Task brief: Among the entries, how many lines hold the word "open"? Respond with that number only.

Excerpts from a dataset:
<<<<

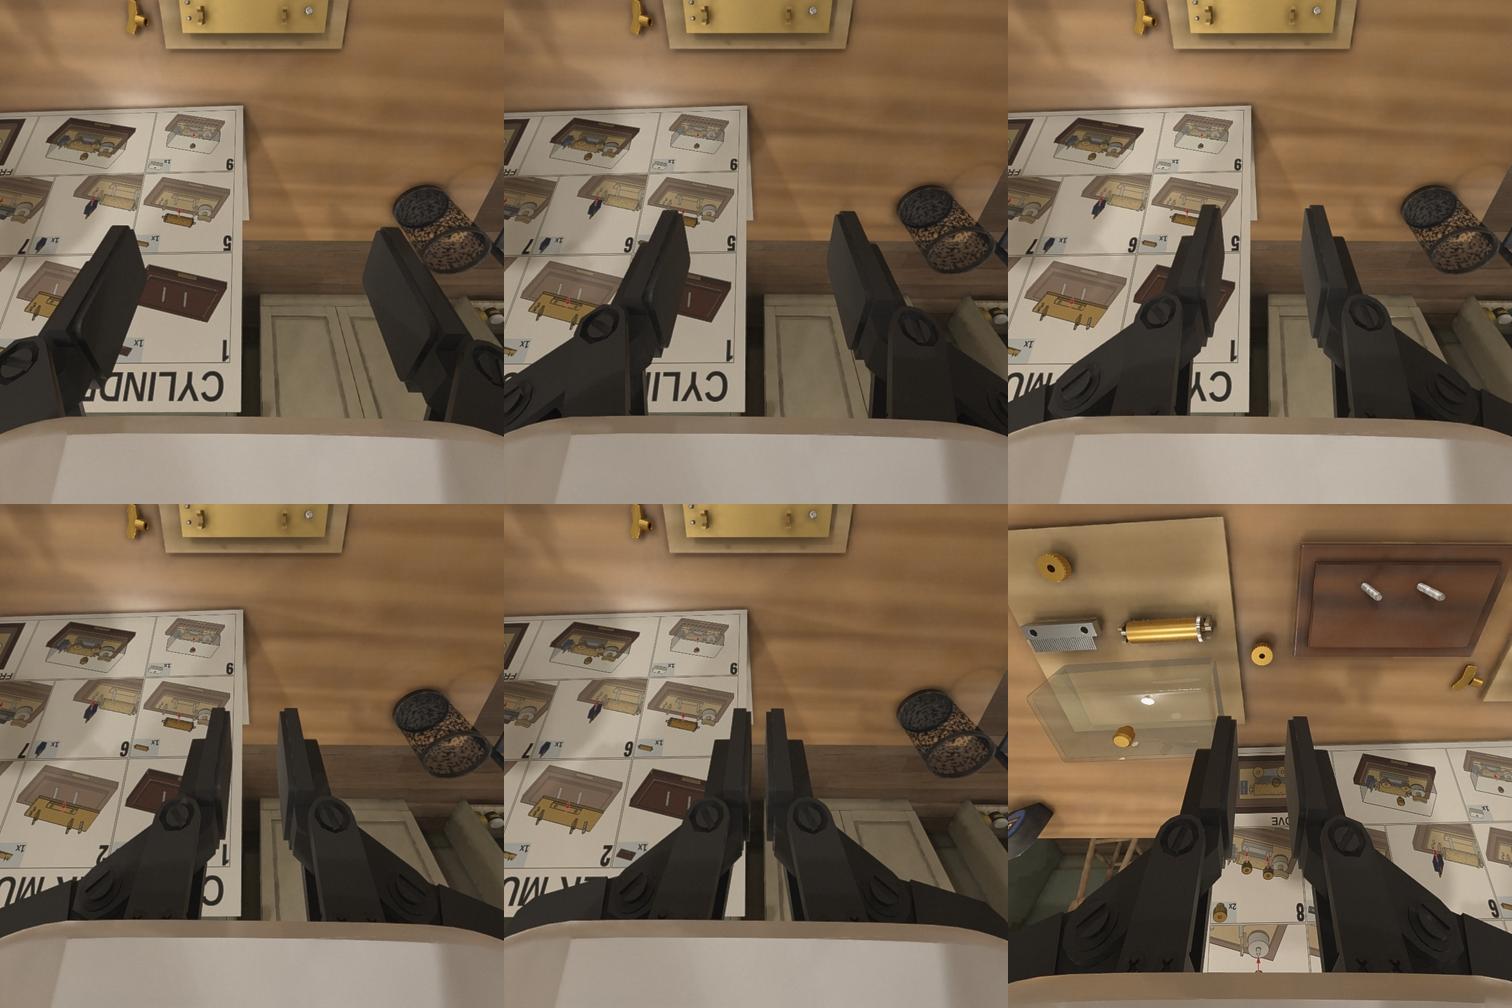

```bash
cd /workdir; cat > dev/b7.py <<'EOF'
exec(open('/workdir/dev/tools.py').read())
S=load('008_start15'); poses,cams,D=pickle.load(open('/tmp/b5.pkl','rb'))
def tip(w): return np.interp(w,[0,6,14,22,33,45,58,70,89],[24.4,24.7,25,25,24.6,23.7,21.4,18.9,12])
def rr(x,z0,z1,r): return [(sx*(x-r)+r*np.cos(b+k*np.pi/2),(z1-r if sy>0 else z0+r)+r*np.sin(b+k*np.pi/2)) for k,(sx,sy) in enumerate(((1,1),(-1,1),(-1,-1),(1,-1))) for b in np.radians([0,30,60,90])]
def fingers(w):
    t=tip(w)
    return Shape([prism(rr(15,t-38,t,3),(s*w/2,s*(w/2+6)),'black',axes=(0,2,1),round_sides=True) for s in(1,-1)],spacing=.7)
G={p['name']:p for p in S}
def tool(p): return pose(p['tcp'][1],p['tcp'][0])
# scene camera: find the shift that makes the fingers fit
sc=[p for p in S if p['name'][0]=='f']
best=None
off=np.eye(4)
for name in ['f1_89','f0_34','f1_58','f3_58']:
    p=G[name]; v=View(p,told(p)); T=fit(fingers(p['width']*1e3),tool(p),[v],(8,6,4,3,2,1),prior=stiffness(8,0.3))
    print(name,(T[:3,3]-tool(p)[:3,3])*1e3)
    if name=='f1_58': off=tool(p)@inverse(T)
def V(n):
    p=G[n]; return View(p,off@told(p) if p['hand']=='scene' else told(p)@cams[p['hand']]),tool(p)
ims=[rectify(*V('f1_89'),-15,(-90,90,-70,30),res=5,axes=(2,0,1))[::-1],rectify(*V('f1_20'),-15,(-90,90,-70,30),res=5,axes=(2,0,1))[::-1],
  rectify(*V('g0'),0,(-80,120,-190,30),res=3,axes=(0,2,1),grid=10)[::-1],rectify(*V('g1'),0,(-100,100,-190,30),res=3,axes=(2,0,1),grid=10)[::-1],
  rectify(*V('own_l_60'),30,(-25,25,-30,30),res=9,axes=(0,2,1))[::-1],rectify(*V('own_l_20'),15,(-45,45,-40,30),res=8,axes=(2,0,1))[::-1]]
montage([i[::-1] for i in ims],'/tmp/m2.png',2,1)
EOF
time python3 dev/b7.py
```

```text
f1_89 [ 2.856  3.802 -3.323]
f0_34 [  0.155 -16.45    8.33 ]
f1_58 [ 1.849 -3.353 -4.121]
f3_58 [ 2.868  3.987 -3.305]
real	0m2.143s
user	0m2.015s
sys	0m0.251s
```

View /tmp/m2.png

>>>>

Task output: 2